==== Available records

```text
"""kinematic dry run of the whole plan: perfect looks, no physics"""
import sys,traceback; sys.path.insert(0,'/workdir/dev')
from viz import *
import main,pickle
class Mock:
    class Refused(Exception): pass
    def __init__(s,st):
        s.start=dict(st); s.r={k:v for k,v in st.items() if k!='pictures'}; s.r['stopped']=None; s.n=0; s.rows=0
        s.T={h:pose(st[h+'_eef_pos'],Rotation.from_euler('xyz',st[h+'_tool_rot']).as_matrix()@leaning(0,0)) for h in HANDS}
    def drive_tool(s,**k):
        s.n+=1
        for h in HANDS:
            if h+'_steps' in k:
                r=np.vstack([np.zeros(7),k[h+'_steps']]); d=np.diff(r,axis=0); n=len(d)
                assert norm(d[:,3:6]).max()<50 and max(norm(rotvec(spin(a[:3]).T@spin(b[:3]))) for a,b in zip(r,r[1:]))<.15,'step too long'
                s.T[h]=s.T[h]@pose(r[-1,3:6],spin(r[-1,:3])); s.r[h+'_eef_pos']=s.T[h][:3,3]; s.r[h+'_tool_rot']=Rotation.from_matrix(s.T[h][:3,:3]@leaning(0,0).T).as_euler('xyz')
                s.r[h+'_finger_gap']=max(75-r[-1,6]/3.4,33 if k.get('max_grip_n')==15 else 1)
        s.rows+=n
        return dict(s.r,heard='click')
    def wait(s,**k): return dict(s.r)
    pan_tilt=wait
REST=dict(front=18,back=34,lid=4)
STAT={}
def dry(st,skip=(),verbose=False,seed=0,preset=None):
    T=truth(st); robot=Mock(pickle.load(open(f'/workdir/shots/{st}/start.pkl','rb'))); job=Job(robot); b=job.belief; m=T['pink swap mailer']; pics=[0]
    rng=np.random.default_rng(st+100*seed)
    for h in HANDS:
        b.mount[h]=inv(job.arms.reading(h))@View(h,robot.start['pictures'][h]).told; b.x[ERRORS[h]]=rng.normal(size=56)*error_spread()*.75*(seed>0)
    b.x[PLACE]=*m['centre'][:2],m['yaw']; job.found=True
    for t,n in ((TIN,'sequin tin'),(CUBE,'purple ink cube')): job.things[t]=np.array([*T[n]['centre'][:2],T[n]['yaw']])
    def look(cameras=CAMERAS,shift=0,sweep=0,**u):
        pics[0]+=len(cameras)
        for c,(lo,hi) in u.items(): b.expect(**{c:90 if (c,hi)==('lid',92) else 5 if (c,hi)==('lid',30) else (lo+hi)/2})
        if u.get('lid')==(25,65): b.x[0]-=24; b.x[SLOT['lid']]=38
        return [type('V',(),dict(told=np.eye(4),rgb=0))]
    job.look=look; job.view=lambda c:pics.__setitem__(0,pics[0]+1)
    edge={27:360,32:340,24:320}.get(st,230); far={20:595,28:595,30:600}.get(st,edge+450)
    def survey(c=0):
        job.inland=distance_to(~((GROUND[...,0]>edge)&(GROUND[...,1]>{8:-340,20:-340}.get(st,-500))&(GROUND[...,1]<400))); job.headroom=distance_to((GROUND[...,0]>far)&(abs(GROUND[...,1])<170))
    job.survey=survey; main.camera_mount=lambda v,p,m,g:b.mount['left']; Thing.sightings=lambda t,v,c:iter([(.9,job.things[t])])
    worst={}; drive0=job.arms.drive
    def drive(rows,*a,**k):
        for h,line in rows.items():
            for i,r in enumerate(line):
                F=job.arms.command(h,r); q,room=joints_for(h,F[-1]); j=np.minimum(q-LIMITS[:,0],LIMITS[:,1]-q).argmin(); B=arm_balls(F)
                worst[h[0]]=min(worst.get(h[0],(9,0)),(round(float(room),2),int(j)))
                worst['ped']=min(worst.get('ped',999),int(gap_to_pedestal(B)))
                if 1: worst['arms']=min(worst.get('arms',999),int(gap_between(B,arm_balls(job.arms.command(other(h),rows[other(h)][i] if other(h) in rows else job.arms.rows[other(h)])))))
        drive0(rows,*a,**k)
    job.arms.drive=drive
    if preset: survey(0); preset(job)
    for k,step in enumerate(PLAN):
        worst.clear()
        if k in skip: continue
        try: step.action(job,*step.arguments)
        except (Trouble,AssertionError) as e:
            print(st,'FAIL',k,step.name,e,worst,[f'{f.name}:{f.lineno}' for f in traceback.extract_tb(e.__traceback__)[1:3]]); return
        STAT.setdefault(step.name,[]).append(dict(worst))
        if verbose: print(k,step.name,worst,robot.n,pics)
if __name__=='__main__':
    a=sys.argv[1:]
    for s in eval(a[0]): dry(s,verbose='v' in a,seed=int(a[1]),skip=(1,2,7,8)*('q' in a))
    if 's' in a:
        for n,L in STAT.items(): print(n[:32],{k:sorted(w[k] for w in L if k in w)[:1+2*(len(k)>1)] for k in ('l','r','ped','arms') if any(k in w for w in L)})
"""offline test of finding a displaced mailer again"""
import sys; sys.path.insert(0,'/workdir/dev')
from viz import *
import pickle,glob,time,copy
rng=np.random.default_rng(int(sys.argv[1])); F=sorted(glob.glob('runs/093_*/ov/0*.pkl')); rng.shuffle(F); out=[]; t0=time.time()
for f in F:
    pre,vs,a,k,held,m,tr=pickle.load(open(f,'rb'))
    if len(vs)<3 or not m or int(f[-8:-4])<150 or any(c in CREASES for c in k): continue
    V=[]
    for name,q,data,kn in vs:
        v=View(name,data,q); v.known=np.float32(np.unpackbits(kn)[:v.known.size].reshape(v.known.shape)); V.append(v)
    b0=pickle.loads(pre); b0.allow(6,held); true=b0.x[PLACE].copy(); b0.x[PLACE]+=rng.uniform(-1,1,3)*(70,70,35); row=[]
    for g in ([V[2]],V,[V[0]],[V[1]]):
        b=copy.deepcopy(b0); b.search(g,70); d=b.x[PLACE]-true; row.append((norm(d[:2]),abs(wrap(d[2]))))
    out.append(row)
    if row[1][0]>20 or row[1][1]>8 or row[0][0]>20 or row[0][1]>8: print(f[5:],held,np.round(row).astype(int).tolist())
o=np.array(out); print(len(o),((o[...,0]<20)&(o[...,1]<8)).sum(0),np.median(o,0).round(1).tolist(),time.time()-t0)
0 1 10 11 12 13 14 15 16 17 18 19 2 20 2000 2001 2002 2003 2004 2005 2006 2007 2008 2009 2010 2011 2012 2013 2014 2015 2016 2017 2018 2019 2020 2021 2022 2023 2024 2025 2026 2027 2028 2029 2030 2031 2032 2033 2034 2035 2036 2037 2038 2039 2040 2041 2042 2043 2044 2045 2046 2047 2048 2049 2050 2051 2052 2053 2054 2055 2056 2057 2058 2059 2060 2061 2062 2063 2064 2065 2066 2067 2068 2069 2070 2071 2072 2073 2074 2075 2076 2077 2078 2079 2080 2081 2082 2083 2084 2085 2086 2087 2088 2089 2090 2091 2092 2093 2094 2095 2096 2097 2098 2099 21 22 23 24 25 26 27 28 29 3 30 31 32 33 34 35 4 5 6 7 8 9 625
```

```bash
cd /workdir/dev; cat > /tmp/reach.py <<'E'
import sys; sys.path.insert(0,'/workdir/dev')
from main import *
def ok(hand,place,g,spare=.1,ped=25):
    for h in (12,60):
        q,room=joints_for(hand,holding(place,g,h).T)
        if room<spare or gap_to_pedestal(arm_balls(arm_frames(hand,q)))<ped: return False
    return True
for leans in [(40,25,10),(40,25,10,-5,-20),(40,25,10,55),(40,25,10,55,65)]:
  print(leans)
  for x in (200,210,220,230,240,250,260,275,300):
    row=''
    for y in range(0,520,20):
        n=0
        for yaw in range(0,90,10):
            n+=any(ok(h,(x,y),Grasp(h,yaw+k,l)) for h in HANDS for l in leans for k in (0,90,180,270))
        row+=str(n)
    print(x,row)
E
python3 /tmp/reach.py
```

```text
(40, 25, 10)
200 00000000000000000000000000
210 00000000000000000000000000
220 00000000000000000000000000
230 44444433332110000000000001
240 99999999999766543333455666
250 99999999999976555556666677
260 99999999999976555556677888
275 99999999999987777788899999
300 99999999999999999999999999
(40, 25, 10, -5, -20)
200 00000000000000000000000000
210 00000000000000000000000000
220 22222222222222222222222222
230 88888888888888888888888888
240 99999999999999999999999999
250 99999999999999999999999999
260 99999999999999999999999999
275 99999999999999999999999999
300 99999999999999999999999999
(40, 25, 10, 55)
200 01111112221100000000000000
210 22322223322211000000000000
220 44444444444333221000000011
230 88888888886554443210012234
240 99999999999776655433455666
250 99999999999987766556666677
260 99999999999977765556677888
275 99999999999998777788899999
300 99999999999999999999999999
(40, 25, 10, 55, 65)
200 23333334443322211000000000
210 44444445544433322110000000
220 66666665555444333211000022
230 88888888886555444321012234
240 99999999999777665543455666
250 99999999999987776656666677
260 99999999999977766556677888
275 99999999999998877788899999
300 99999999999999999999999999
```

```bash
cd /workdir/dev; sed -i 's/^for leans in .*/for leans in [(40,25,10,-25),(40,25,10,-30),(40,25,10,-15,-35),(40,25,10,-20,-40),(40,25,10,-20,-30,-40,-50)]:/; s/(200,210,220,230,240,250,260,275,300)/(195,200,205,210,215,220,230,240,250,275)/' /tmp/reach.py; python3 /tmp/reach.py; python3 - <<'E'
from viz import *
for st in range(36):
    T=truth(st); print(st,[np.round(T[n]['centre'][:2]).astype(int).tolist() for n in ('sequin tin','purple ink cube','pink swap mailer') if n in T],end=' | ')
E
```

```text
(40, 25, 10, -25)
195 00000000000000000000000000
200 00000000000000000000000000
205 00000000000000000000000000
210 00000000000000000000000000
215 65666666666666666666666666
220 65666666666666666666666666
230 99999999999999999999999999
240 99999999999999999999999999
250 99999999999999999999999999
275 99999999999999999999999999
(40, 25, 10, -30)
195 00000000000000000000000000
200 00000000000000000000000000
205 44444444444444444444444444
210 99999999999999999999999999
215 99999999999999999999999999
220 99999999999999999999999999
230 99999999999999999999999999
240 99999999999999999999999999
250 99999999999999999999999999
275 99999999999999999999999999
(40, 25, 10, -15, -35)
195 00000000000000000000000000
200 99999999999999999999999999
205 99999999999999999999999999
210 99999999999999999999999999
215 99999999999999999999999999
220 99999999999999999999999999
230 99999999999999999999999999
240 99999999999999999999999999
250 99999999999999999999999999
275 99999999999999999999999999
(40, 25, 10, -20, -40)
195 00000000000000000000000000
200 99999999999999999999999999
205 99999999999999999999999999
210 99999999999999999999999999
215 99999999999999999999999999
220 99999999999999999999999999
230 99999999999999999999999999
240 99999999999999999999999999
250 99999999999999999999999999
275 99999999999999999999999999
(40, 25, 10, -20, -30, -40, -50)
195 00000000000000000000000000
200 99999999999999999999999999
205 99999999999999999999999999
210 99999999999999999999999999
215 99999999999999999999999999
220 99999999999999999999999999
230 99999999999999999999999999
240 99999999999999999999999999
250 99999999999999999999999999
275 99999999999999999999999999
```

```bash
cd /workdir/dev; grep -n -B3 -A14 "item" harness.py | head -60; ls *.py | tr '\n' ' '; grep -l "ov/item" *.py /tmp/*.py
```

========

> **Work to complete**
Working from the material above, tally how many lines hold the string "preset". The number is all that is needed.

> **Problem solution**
2